Ettore Spalletti - Un giorno così bianco, così bianco - veduta della mostra presso il Maxxi, Roma 2014 - photo Matteo Ciavattella

Curata da Anna Mattirolo, Un giorno così bianco, così bianco è il primo dei tre percorsi espositivi dedicati a Ettore Spalletti (Cappelle sul Tavo, 1940) riuniti in un solo, grande progetto che coinvolge anche la Gam di Torino e il Madre di Napoli e racconta ogni aspetto della sua pratica artistica.
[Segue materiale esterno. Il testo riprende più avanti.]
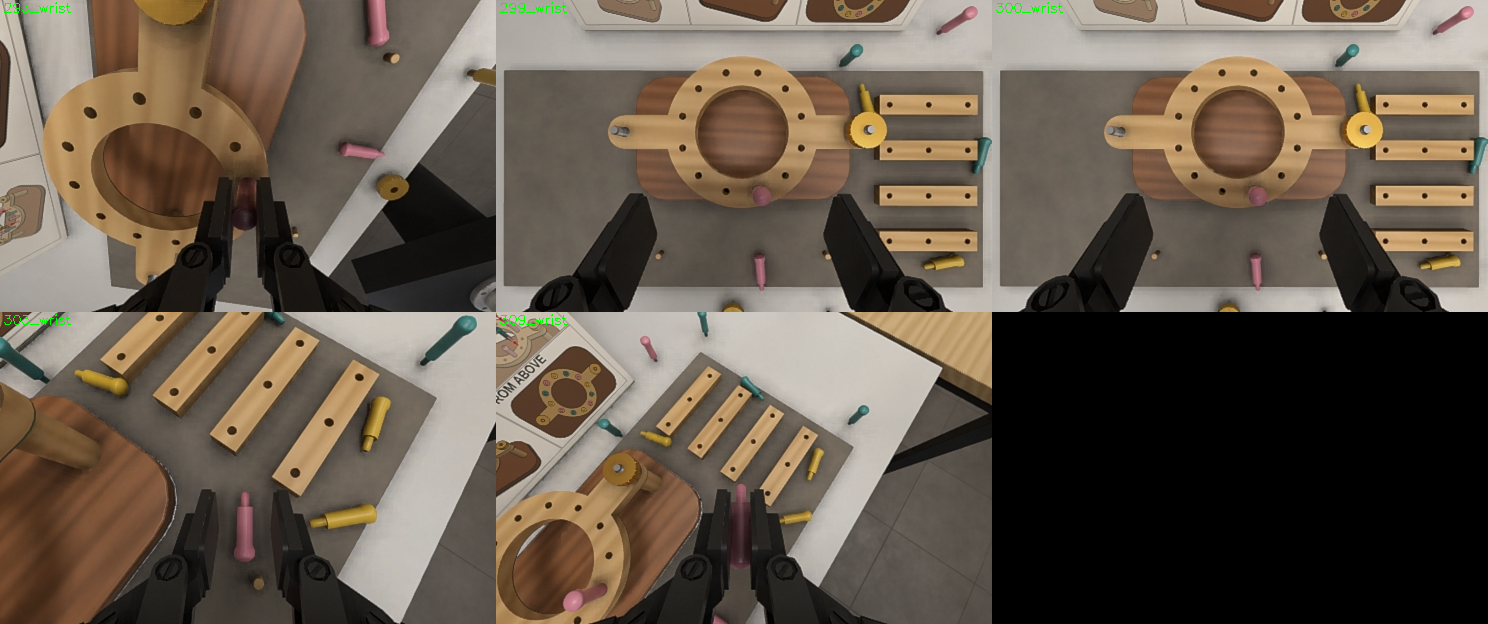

Filo conduttore della mostra – ed esposta in tutte e tre gli eventi –è una fotografia di grande formato, E porgere, chissà da quale tempo, quanto rimane vivo, del 1976, in cui le mani dell’artista sembrano accarezzare pigmenti e superfici polverose, come a fissare, ancora una volta, l’esperienza materico-visiva alla base della sua ricerca.
Spalletti concepisce la mostra romana come una grande installazione ambientale che pervade ogni dimensione architettonica della Galleria 4 del Maxxi, nell’eroico tentativo di non soccombere alla gelida prepotenza degli spazi progettati da Zaha Hadid. Ci riesce componendo un ambiente metafisico puntellato da elementi geometrici e plastici, teatro di una luce che si condensa e si fa volume, irradiando vita, respiro, armonia. Solo dal centro della sala è possibile percepire in pieno gli equilibri visivi e spaziali, delicati come le tonalità di colore impiegate, ricchi di pause e assonanze come un’orchestrazione musicale, dei lavori più recenti dell’artista abruzzese. È come se gli elementi architettonici della galleria – pavimento, pareti, soffitto – siano in corrispondenza con le componenti del paesaggio italiano, nel dar vita a un’esperienza visiva e spirituale che tocca le distese azzurre, “pulviscolo del cielo” e del mare (A Voce bassa, 2014; Parole di Colore, 2011), l’omaggio totemico al sole e alla tradizione classica e rinascimentale (Colonne del Sole, 2014), l’accecante luce del suo Adriatico (Un giorno così bianco, così bianco, 2013). Un percorso meditativo in cui ascoltare pause, accordi e silenzi, perdendosi nelle morbide variazioni luminose di stesure mai del tutto monocrome, ma dense, varie e complesse, risultato di stratificazioni, essiccazioni, abrasioni.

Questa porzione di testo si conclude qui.